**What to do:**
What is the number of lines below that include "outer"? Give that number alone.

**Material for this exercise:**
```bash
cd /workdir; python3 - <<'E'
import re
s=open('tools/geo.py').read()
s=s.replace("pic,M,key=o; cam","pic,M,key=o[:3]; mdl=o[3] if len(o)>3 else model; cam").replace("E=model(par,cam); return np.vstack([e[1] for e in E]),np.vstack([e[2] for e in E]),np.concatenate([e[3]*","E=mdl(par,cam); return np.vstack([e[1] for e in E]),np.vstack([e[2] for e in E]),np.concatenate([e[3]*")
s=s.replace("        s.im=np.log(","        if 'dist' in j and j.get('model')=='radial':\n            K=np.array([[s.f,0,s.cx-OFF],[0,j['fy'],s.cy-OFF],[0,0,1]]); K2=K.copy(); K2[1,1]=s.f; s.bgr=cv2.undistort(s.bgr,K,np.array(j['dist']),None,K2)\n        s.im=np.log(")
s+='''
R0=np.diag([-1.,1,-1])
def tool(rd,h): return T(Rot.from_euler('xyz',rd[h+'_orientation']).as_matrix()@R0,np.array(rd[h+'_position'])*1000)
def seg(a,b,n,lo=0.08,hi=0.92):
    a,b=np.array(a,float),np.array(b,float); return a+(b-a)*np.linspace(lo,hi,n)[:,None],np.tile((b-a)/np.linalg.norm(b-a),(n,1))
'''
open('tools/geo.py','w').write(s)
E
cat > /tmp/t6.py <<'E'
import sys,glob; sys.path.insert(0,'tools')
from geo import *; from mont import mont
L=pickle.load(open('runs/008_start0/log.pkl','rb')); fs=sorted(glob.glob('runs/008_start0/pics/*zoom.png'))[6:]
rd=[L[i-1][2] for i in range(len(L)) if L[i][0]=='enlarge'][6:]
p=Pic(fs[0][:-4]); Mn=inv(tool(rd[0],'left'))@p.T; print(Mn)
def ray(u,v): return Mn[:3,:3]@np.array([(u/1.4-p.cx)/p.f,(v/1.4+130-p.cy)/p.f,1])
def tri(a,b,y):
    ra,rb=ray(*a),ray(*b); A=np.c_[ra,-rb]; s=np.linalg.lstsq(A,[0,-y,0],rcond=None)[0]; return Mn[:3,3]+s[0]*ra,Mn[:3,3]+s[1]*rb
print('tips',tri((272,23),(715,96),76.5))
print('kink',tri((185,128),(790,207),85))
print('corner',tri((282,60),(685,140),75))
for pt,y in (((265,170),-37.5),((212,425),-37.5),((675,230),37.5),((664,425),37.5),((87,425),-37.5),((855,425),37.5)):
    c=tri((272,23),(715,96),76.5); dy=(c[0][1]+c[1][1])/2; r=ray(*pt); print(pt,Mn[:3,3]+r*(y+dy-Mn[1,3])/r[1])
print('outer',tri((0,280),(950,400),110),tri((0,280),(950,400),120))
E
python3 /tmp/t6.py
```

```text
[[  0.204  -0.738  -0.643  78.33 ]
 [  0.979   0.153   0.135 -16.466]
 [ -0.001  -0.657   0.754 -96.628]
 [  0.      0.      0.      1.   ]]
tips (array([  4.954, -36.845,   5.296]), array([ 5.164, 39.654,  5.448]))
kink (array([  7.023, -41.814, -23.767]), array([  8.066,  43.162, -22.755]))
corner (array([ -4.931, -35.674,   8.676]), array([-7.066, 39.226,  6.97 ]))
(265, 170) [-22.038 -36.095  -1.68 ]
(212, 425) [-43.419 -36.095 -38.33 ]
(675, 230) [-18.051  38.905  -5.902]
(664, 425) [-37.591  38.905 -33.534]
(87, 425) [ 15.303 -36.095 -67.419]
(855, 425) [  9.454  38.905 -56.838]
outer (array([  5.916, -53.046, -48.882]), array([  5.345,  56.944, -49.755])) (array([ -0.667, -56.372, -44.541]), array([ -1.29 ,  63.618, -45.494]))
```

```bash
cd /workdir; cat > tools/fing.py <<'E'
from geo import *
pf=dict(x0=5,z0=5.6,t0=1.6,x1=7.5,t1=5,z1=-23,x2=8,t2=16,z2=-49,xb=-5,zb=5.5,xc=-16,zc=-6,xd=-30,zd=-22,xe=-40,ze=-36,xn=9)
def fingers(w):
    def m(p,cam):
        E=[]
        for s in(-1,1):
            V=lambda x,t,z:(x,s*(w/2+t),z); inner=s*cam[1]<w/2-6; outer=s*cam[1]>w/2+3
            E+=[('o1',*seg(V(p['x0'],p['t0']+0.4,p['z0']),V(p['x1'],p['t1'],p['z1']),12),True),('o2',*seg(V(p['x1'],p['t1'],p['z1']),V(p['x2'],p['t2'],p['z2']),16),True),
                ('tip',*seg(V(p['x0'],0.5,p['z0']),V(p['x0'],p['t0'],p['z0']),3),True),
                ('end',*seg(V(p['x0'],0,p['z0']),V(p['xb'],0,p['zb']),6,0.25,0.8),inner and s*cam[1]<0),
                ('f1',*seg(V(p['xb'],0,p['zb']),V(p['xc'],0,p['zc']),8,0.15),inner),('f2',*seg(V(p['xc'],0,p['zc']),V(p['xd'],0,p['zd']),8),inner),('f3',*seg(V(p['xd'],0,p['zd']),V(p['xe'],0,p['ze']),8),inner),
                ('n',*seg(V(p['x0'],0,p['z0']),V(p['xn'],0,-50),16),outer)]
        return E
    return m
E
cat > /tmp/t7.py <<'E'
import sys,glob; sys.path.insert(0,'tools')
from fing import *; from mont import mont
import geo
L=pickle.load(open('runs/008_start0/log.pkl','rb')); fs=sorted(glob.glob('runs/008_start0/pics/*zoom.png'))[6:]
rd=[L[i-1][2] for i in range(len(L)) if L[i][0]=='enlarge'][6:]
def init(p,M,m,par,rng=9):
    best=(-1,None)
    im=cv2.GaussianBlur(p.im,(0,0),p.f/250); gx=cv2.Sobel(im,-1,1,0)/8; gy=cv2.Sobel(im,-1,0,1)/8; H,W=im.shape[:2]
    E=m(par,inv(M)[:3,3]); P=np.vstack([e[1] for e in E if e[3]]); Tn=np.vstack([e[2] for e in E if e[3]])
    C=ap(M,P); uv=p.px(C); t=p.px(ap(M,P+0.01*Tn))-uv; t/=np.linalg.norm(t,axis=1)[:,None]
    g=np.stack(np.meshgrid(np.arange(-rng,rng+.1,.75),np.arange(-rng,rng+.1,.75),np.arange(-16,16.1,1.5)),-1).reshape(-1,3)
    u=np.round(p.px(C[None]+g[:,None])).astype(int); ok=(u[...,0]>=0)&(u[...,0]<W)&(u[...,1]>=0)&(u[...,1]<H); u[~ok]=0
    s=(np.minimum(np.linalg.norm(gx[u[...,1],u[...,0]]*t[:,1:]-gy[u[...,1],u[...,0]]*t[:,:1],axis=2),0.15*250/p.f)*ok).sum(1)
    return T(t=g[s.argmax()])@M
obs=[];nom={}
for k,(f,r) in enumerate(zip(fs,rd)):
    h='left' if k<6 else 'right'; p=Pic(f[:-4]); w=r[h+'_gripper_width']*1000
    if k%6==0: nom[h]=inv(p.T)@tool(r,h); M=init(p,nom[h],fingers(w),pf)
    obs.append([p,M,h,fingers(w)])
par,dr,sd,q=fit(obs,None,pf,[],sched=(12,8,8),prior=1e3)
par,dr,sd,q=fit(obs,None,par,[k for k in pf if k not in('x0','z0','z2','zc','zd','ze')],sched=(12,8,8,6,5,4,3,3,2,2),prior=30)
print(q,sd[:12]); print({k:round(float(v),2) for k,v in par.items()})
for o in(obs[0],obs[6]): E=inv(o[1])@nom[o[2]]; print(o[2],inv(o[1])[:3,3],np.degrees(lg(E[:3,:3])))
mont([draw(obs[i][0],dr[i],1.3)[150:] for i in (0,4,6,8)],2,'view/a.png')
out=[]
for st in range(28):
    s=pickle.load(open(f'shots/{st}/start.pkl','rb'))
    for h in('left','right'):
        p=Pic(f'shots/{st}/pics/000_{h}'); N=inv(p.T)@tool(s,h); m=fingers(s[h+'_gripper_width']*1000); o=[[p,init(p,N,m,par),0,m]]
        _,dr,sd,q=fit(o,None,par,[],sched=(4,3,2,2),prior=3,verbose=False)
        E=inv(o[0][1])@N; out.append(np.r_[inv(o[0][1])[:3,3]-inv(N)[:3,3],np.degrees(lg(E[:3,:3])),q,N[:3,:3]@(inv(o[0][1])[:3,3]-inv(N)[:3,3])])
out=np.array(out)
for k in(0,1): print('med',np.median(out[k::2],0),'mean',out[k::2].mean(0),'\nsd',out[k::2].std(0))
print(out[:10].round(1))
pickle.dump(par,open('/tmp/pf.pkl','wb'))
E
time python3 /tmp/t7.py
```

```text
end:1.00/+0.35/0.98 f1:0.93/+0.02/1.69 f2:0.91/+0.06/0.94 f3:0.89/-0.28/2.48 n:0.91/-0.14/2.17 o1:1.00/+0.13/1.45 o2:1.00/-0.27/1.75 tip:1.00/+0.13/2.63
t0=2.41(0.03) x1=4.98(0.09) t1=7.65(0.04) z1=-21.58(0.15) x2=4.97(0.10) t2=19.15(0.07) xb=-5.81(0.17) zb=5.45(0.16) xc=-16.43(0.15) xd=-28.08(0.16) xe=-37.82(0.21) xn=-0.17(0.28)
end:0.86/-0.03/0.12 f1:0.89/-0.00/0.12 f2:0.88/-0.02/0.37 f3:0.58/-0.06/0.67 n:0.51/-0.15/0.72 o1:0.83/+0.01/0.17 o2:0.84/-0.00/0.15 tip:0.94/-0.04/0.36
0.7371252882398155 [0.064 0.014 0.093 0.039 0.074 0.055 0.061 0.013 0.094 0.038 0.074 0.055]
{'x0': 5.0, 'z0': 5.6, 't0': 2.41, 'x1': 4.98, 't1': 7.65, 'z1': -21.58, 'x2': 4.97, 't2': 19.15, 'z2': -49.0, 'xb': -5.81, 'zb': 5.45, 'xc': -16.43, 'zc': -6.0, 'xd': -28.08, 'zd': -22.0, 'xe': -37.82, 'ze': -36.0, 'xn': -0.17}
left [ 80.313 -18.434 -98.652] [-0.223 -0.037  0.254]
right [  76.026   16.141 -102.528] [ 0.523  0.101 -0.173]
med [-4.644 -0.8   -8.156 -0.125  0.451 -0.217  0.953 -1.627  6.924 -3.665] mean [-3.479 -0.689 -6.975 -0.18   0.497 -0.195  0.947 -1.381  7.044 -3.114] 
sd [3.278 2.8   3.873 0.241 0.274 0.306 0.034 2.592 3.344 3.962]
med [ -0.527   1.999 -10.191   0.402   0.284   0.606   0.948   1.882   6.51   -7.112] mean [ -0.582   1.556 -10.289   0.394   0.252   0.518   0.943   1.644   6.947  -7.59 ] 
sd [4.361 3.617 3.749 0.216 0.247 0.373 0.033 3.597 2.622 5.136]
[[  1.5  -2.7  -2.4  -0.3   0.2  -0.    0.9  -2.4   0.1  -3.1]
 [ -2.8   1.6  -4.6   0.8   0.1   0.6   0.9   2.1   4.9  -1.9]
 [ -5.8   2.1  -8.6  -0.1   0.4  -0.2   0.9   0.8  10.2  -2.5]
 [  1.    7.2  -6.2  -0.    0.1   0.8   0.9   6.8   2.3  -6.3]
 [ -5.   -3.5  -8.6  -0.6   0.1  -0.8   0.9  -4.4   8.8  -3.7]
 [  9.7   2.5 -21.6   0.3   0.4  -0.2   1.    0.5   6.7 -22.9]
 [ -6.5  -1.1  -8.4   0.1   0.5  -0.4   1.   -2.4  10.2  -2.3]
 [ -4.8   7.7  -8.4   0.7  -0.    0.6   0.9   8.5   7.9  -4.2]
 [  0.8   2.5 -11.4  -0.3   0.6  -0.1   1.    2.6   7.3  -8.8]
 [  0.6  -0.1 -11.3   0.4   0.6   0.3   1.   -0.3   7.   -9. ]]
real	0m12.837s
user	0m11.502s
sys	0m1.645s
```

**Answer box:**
4